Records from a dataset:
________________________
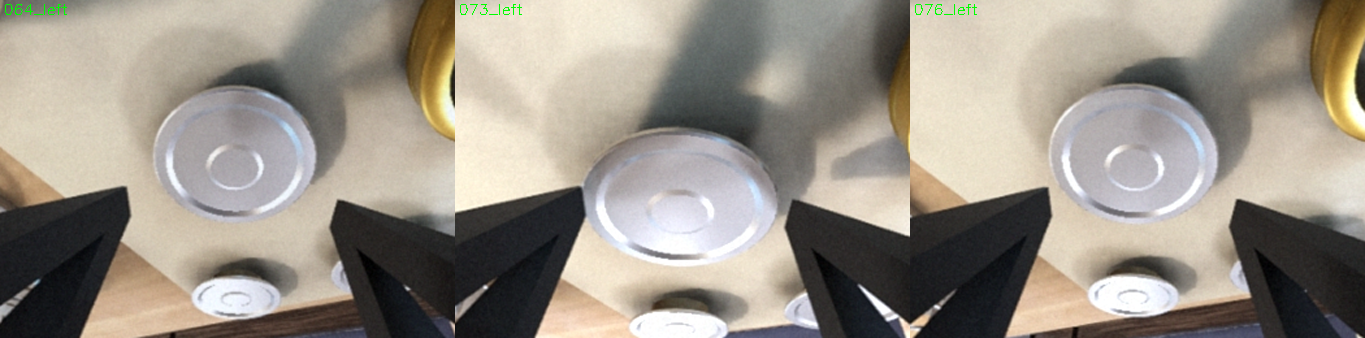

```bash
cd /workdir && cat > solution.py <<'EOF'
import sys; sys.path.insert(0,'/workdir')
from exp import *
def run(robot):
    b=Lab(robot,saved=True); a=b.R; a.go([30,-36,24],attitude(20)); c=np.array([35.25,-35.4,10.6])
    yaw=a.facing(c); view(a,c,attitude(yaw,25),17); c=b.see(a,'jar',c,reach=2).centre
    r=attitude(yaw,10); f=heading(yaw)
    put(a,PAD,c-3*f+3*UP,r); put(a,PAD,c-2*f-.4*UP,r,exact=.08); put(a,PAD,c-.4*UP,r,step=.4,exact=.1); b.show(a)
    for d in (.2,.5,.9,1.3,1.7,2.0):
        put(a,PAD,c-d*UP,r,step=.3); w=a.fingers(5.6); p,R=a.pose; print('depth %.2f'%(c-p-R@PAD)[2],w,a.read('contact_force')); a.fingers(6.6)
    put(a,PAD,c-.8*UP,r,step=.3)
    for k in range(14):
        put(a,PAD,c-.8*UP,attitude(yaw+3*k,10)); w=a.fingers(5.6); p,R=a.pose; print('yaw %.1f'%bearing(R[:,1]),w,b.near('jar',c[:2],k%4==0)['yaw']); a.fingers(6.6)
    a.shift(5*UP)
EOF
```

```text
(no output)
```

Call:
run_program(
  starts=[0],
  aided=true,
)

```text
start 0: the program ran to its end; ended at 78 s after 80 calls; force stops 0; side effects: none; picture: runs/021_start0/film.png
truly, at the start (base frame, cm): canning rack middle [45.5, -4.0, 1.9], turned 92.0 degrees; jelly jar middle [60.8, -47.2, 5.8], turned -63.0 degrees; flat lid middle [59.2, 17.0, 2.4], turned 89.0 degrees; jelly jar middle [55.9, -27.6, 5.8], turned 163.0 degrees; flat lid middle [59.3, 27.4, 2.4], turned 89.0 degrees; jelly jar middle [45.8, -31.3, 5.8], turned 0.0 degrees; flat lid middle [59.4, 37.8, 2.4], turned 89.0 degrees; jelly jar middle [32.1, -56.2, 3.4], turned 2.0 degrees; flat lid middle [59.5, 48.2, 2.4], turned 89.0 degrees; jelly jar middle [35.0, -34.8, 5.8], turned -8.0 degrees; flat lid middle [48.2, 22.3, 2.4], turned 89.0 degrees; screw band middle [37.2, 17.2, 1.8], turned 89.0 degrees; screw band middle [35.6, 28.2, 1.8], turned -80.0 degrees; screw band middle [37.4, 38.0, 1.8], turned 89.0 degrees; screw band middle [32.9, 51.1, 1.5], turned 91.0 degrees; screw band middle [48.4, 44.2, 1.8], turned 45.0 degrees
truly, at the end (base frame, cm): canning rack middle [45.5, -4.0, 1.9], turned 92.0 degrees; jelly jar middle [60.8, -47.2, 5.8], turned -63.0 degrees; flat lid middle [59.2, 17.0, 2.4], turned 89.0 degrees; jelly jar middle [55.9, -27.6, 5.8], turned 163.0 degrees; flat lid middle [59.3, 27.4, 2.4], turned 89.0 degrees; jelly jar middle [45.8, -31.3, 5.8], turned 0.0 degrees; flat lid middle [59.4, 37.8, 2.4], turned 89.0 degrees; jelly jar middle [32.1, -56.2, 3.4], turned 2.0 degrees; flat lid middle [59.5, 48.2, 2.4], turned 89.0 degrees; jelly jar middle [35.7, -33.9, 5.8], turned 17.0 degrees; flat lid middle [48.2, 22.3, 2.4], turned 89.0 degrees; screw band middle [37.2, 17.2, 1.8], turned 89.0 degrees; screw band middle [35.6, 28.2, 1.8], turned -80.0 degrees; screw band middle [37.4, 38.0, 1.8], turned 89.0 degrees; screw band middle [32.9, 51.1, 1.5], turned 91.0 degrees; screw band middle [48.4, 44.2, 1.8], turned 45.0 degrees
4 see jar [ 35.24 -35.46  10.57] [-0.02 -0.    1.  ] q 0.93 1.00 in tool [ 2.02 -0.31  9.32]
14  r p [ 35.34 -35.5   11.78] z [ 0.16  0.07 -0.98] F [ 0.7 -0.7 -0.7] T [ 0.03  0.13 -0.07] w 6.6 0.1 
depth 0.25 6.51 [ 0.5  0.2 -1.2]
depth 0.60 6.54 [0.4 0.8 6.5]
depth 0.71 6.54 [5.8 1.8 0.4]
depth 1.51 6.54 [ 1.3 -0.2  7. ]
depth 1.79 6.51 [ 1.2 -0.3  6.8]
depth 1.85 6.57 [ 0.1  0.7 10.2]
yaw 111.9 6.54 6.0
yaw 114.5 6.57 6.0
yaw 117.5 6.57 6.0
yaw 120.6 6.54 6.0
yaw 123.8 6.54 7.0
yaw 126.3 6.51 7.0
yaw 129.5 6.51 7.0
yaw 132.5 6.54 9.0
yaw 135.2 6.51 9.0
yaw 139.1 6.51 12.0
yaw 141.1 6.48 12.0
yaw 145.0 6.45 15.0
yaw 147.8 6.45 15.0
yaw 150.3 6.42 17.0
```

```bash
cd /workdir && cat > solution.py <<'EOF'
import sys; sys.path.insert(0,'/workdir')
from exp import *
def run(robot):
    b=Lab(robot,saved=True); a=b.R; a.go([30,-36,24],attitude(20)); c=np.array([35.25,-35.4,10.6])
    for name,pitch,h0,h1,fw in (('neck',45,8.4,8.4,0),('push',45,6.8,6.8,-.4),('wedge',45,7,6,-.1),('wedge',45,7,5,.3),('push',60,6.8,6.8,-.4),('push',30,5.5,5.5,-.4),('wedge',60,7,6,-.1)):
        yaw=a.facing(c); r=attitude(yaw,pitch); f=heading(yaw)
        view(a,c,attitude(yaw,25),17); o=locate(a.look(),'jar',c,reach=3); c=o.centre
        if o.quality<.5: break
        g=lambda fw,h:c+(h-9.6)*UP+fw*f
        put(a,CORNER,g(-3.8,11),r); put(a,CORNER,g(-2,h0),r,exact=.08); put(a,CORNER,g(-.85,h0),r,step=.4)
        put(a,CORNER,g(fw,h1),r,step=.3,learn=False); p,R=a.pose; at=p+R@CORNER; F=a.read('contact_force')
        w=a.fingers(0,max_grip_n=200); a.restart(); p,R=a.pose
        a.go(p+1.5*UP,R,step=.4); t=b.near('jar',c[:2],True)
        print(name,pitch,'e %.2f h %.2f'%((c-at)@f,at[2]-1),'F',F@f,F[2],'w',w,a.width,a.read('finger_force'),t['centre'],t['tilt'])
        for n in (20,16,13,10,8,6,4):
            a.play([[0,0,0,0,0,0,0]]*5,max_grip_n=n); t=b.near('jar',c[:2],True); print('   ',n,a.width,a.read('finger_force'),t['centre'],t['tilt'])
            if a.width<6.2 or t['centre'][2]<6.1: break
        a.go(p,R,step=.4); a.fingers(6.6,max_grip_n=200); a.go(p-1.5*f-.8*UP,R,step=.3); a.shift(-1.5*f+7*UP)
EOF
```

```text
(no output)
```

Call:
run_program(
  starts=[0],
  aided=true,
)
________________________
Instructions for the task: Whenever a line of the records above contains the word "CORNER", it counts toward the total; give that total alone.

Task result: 2